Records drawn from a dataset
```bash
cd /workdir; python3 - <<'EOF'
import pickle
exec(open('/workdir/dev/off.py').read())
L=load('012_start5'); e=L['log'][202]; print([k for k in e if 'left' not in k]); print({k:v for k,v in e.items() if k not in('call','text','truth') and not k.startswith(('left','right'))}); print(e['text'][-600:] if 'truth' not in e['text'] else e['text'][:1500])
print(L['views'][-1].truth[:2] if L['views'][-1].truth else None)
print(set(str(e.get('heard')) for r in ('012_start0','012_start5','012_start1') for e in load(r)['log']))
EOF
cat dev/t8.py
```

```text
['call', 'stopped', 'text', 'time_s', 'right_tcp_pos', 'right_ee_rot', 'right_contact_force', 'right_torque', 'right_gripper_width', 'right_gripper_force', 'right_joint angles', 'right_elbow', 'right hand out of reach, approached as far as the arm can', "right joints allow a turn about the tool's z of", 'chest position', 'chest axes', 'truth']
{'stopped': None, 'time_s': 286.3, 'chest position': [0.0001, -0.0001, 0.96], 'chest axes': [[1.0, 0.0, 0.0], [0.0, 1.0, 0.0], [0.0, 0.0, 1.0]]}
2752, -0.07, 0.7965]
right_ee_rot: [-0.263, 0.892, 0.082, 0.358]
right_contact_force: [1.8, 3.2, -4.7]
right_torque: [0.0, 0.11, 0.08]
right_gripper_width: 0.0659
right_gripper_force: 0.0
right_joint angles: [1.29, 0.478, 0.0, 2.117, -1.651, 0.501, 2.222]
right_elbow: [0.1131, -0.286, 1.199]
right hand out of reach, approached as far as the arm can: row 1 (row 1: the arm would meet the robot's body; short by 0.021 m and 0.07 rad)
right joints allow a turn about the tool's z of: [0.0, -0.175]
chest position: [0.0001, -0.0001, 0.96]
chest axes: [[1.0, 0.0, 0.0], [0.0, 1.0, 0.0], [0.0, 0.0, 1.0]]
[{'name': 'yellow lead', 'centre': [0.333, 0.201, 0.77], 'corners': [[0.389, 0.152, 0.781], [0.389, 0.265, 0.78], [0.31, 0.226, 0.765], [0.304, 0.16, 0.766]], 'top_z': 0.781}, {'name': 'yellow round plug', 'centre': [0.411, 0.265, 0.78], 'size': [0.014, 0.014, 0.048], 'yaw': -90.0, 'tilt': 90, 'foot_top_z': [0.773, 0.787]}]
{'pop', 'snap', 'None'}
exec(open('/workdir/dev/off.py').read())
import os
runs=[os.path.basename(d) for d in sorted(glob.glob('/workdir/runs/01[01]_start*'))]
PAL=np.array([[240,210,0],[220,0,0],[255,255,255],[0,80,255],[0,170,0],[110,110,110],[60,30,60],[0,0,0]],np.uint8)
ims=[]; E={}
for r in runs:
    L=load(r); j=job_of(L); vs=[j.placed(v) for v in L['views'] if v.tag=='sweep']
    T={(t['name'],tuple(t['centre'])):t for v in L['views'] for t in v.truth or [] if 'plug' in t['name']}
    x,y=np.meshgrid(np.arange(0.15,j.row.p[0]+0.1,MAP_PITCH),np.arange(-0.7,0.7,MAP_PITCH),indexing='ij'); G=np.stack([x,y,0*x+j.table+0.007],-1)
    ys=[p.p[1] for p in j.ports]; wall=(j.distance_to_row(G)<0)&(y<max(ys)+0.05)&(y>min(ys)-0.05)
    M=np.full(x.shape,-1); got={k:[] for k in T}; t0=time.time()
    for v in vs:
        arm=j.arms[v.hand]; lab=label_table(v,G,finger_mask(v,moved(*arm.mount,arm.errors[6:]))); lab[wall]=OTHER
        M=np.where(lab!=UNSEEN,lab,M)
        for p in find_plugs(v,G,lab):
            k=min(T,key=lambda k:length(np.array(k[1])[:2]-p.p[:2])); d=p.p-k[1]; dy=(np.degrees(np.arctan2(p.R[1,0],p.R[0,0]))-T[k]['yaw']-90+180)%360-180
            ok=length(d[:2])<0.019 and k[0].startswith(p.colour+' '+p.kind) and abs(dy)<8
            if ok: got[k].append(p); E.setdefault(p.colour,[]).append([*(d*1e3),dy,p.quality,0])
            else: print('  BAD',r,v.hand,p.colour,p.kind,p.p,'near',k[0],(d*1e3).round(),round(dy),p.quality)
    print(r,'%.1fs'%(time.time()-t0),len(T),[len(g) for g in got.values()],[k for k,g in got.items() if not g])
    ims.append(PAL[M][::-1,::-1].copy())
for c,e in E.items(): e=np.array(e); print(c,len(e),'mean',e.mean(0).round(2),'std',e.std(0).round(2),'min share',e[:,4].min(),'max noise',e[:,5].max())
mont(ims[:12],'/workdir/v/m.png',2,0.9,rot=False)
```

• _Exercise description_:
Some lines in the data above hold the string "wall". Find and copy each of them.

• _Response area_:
    ys=[p.p[1] for p in j.ports]; wall=(j.distance_to_row(G)<0)&(y<max(ys)+0.05)&(y>min(ys)-0.05)
        arm=j.arms[v.hand]; lab=label_table(v,G,finger_mask(v,moved(*arm.mount,arm.errors[6:]))); lab[wall]=OTHER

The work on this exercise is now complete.